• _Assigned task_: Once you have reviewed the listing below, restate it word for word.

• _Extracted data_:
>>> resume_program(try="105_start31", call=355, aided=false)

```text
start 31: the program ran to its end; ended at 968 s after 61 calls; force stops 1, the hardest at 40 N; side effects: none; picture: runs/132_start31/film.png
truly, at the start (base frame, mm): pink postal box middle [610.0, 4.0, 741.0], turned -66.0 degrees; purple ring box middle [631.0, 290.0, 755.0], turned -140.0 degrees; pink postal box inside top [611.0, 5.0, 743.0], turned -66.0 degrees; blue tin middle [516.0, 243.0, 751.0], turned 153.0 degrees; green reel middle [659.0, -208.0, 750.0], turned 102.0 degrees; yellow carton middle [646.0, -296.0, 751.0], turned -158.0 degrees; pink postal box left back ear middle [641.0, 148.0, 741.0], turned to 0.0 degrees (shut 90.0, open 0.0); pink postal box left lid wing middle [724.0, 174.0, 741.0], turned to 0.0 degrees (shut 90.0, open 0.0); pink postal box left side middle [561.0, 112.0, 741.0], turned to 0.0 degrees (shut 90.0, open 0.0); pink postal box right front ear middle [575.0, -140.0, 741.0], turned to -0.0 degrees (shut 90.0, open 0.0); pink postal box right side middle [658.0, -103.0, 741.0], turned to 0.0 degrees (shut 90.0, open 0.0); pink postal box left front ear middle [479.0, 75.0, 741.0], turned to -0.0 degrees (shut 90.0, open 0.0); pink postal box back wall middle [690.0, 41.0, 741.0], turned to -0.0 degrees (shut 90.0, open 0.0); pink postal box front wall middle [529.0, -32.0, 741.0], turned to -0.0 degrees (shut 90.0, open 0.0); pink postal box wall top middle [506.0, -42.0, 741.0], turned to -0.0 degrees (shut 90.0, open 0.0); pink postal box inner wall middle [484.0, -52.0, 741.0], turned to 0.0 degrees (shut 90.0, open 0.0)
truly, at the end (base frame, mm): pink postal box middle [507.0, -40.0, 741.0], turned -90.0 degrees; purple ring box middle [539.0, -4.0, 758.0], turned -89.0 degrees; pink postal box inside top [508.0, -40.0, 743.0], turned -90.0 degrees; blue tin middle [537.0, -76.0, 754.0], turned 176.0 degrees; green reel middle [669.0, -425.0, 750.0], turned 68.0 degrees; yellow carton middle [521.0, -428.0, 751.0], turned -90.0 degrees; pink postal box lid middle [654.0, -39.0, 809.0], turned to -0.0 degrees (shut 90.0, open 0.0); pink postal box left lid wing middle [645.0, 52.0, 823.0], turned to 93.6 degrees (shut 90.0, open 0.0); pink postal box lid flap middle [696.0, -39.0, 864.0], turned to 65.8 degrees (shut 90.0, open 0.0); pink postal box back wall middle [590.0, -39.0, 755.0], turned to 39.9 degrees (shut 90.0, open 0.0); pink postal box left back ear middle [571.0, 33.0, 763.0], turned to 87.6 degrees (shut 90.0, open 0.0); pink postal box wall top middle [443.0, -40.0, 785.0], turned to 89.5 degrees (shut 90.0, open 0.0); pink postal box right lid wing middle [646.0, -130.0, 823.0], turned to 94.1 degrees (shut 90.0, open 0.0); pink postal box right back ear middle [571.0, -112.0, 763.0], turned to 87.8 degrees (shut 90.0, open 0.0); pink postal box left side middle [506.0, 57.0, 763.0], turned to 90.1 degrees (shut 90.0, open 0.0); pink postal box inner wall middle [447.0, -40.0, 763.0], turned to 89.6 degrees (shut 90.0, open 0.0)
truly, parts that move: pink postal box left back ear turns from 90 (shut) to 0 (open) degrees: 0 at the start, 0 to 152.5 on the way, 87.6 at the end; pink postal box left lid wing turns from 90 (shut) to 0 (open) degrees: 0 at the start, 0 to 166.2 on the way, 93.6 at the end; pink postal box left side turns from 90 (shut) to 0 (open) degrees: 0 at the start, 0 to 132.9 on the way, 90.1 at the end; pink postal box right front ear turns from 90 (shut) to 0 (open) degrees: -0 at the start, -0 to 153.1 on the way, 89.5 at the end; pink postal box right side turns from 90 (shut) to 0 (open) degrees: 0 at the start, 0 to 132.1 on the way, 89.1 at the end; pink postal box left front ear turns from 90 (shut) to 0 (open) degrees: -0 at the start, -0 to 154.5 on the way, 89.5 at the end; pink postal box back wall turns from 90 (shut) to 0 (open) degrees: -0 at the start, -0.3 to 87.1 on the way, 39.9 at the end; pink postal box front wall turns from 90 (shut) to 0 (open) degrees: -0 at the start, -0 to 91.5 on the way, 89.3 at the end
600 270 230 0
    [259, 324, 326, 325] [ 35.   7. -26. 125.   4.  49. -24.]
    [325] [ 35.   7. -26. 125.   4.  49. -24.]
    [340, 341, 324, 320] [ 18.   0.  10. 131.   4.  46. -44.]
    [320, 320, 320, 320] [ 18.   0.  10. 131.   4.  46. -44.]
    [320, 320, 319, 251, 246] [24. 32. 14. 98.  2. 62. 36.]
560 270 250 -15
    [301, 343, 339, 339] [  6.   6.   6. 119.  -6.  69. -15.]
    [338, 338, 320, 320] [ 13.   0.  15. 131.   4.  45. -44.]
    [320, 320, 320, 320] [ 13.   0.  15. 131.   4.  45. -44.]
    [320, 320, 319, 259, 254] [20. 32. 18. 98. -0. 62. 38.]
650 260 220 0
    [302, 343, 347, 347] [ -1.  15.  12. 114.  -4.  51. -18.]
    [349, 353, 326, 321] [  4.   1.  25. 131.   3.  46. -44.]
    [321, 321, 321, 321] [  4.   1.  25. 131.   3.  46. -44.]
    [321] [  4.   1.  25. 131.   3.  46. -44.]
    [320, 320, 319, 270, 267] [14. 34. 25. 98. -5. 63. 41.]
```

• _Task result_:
>>> resume_program(try="105_start31", call=355, aided=false)

```text
start 31: the program ran to its end; ended at 968 s after 61 calls; force stops 1, the hardest at 40 N; side effects: none; picture: runs/132_start31/film.png
truly, at the start (base frame, mm): pink postal box middle [610.0, 4.0, 741.0], turned -66.0 degrees; purple ring box middle [631.0, 290.0, 755.0], turned -140.0 degrees; pink postal box inside top [611.0, 5.0, 743.0], turned -66.0 degrees; blue tin middle [516.0, 243.0, 751.0], turned 153.0 degrees; green reel middle [659.0, -208.0, 750.0], turned 102.0 degrees; yellow carton middle [646.0, -296.0, 751.0], turned -158.0 degrees; pink postal box left back ear middle [641.0, 148.0, 741.0], turned to 0.0 degrees (shut 90.0, open 0.0); pink postal box left lid wing middle [724.0, 174.0, 741.0], turned to 0.0 degrees (shut 90.0, open 0.0); pink postal box left side middle [561.0, 112.0, 741.0], turned to 0.0 degrees (shut 90.0, open 0.0); pink postal box right front ear middle [575.0, -140.0, 741.0], turned to -0.0 degrees (shut 90.0, open 0.0); pink postal box right side middle [658.0, -103.0, 741.0], turned to 0.0 degrees (shut 90.0, open 0.0); pink postal box left front ear middle [479.0, 75.0, 741.0], turned to -0.0 degrees (shut 90.0, open 0.0); pink postal box back wall middle [690.0, 41.0, 741.0], turned to -0.0 degrees (shut 90.0, open 0.0); pink postal box front wall middle [529.0, -32.0, 741.0], turned to -0.0 degrees (shut 90.0, open 0.0); pink postal box wall top middle [506.0, -42.0, 741.0], turned to -0.0 degrees (shut 90.0, open 0.0); pink postal box inner wall middle [484.0, -52.0, 741.0], turned to 0.0 degrees (shut 90.0, open 0.0)
truly, at the end (base frame, mm): pink postal box middle [507.0, -40.0, 741.0], turned -90.0 degrees; purple ring box middle [539.0, -4.0, 758.0], turned -89.0 degrees; pink postal box inside top [508.0, -40.0, 743.0], turned -90.0 degrees; blue tin middle [537.0, -76.0, 754.0], turned 176.0 degrees; green reel middle [669.0, -425.0, 750.0], turned 68.0 degrees; yellow carton middle [521.0, -428.0, 751.0], turned -90.0 degrees; pink postal box lid middle [654.0, -39.0, 809.0], turned to -0.0 degrees (shut 90.0, open 0.0); pink postal box left lid wing middle [645.0, 52.0, 823.0], turned to 93.6 degrees (shut 90.0, open 0.0); pink postal box lid flap middle [696.0, -39.0, 864.0], turned to 65.8 degrees (shut 90.0, open 0.0); pink postal box back wall middle [590.0, -39.0, 755.0], turned to 39.9 degrees (shut 90.0, open 0.0); pink postal box left back ear middle [571.0, 33.0, 763.0], turned to 87.6 degrees (shut 90.0, open 0.0); pink postal box wall top middle [443.0, -40.0, 785.0], turned to 89.5 degrees (shut 90.0, open 0.0); pink postal box right lid wing middle [646.0, -130.0, 823.0], turned to 94.1 degrees (shut 90.0, open 0.0); pink postal box right back ear middle [571.0, -112.0, 763.0], turned to 87.8 degrees (shut 90.0, open 0.0); pink postal box left side middle [506.0, 57.0, 763.0], turned to 90.1 degrees (shut 90.0, open 0.0); pink postal box inner wall middle [447.0, -40.0, 763.0], turned to 89.6 degrees (shut 90.0, open 0.0)
truly, parts that move: pink postal box left back ear turns from 90 (shut) to 0 (open) degrees: 0 at the start, 0 to 152.5 on the way, 87.6 at the end; pink postal box left lid wing turns from 90 (shut) to 0 (open) degrees: 0 at the start, 0 to 166.2 on the way, 93.6 at the end; pink postal box left side turns from 90 (shut) to 0 (open) degrees: 0 at the start, 0 to 132.9 on the way, 90.1 at the end; pink postal box right front ear turns from 90 (shut) to 0 (open) degrees: -0 at the start, -0 to 153.1 on the way, 89.5 at the end; pink postal box right side turns from 90 (shut) to 0 (open) degrees: 0 at the start, 0 to 132.1 on the way, 89.1 at the end; pink postal box left front ear turns from 90 (shut) to 0 (open) degrees: -0 at the start, -0 to 154.5 on the way, 89.5 at the end; pink postal box back wall turns from 90 (shut) to 0 (open) degrees: -0 at the start, -0.3 to 87.1 on the way, 39.9 at the end; pink postal box front wall turns from 90 (shut) to 0 (open) degrees: -0 at the start, -0 to 91.5 on the way, 89.3 at the end
600 270 230 0
    [259, 324, 326, 325] [ 35.   7. -26. 125.   4.  49. -24.]
    [325] [ 35.   7. -26. 125.   4.  49. -24.]
    [340, 341, 324, 320] [ 18.   0.  10. 131.   4.  46. -44.]
    [320, 320, 320, 320] [ 18.   0.  10. 131.   4.  46. -44.]
    [320, 320, 319, 251, 246] [24. 32. 14. 98.  2. 62. 36.]
560 270 250 -15
    [301, 343, 339, 339] [  6.   6.   6. 119.  -6.  69. -15.]
    [338, 338, 320, 320] [ 13.   0.  15. 131.   4.  45. -44.]
    [320, 320, 320, 320] [ 13.   0.  15. 131.   4.  45. -44.]
    [320, 320, 319, 259, 254] [20. 32. 18. 98. -0. 62. 38.]
650 260 220 0
    [302, 343, 347, 347] [ -1.  15.  12. 114.  -4.  51. -18.]
    [349, 353, 326, 321] [  4.   1.  25. 131.   3.  46. -44.]
    [321, 321, 321, 321] [  4.   1.  25. 131.   3.  46. -44.]
    [321] [  4.   1.  25. 131.   3.  46. -44.]
    [320, 320, 319, 270, 267] [14. 34. 25. 98. -5. 63. 41.]
```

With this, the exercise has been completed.